Chemours exceeds air permit limit for GenX

Several municipalities in southeastern North Carolina have passed resolutions in solidarity with CFPUA to ask NCDEQ to hold Fayetteville Works accountable. (Port City Daily photo /COURTESY GOOGLE MAPS)
Fayetteville Works is home to the Chemours Chemical Company, with an outfall that discharges into the Cape Fear River. (Port City Daily photo /Courtesy Google Maps)

The Department of Environmental Quality has issued a notice of violation to Chemours for exceeding its 12-month limit of releasing GenX, the chemical that kicked off the region’s water contamination crisis.

DEQ allows Chemours to dump 23.07 pounds per year of GenX into the atmosphere. This ceiling was a result of a negotiated 99% reduction in its emissions as part of a settlement agreement. In 2017, the chemical giant released 2,307 pounds of the trademarked and unregulated compound into the air.
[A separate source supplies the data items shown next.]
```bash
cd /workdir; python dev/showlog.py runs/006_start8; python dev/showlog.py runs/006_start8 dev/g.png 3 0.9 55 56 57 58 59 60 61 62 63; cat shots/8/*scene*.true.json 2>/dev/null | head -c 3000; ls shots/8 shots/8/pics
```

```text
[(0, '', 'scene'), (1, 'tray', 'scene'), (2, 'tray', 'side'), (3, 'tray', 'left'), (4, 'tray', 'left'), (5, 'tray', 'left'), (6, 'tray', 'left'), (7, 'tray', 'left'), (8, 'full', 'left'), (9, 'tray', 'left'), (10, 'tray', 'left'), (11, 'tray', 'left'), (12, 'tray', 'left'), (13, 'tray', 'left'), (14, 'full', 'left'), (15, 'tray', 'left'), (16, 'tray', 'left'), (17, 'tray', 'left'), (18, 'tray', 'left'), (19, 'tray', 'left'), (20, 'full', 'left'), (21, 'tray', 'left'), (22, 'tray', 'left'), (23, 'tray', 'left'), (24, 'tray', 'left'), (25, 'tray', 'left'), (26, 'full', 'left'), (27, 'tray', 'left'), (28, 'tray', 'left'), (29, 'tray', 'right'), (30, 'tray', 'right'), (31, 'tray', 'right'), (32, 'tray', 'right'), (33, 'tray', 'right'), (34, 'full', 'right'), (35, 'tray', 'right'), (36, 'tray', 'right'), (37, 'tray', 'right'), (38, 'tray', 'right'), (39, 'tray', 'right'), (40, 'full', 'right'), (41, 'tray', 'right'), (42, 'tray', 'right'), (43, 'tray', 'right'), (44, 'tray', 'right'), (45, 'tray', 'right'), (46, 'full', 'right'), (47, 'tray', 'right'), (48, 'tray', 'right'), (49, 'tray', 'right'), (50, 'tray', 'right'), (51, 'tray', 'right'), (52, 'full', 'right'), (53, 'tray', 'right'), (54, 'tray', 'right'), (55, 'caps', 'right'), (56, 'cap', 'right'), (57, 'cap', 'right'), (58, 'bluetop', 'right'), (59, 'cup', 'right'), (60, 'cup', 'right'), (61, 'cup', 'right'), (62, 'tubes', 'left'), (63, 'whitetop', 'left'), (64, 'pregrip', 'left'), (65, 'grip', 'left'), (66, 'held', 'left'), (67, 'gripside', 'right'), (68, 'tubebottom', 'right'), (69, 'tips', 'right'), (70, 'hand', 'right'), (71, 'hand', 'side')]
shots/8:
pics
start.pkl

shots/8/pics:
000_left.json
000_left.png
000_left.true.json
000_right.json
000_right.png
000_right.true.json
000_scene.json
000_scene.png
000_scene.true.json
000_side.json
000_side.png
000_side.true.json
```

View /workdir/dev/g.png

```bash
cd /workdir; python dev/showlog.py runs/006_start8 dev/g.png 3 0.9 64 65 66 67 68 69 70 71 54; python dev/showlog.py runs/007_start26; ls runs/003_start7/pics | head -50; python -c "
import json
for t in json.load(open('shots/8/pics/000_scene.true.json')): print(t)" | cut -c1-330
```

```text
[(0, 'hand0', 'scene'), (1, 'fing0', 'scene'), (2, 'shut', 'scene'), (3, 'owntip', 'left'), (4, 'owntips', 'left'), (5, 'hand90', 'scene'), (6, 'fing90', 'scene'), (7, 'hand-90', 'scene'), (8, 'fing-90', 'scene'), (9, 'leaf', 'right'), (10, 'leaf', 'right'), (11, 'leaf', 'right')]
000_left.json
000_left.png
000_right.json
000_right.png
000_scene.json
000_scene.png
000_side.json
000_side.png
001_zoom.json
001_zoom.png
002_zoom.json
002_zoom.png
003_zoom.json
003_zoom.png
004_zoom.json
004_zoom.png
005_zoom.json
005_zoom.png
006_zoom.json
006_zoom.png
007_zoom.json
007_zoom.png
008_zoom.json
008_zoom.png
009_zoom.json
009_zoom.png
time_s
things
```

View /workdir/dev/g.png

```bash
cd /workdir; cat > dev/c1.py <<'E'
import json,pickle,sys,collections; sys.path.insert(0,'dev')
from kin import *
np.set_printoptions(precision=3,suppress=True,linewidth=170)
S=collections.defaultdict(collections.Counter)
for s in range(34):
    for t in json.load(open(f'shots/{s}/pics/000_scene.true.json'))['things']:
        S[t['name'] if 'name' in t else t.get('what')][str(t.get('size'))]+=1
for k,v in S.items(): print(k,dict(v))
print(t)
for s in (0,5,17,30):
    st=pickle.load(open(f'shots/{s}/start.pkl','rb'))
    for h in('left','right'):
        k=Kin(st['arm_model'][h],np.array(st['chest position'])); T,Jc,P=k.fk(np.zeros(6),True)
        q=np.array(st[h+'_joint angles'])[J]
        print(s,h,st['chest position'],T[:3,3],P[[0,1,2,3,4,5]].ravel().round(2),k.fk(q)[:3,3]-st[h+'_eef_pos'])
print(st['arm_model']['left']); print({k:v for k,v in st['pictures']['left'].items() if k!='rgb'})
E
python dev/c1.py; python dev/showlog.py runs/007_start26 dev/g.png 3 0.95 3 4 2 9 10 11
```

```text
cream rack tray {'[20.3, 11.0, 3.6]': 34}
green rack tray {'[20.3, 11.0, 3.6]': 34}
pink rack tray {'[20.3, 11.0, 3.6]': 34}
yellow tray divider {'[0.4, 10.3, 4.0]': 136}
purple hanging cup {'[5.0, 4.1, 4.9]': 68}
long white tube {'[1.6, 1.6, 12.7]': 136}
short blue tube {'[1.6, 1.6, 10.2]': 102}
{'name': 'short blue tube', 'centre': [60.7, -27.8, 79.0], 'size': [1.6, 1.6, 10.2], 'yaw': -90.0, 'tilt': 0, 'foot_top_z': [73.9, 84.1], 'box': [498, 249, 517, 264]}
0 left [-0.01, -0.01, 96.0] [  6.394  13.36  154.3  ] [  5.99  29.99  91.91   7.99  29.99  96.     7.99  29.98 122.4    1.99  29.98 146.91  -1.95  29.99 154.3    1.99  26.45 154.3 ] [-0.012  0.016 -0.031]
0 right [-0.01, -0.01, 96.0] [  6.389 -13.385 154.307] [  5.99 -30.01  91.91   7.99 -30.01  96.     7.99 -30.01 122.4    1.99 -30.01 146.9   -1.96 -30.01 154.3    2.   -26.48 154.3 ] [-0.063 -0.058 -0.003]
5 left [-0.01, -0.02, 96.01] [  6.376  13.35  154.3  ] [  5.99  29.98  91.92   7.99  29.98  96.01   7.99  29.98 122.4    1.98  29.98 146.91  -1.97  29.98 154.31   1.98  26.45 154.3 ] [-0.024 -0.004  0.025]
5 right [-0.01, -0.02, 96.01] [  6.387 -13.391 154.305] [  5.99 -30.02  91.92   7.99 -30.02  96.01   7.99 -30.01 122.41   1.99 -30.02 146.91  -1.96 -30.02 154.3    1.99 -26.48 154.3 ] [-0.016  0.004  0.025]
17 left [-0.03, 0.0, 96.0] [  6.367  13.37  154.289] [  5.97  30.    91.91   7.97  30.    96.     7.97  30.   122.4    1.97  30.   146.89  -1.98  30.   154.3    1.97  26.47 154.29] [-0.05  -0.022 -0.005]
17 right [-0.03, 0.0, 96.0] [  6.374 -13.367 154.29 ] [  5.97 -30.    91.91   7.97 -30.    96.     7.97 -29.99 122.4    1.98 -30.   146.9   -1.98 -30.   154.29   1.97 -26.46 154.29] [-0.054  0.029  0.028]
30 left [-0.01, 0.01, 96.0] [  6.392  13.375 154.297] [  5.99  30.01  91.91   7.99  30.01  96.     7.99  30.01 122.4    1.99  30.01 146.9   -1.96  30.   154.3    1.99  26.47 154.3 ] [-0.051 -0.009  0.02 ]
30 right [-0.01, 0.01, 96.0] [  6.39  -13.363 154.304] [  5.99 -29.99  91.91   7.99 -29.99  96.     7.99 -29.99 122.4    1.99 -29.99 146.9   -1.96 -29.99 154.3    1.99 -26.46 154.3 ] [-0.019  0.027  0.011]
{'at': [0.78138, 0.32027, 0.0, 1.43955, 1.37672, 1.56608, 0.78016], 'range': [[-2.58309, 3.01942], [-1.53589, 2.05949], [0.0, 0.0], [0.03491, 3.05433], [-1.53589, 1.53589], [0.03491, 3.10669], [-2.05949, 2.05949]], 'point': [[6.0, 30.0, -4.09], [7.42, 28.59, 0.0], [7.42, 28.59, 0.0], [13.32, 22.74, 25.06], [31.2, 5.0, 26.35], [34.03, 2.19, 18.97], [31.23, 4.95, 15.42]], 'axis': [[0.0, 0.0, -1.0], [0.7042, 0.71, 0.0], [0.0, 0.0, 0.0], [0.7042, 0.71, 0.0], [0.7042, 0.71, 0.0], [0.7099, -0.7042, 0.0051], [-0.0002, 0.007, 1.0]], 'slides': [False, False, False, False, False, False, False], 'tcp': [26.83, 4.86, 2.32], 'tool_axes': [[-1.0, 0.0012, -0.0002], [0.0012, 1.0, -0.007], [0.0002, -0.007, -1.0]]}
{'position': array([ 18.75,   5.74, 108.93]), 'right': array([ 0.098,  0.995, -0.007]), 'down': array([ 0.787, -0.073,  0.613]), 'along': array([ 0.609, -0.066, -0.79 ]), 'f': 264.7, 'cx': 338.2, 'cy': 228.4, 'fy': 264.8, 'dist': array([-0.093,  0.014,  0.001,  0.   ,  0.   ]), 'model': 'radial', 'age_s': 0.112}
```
In late April, the multi-billion-dollar company submitted its compliance report to DEQ. By late June, officials informed Chemours the company’s calculated methodology was not appropriate. Then in mid-July, Chemours submitted the reworked data, reporting a 12-month GenX emissions total of more than 32 pounds.


The Division of Air Quality also determined Chemours was improperly operating a carbon absorber, which is designed to capture fugitive emissions. Chemours has until Sept. 10 to detail an action plan and respond to the department.

DEQ, Chemours, and Cape Fear River Watch entered into a much-criticized consent agreement in 2019, arriving at a 99% reduction requirement for both air and water pollution emissions.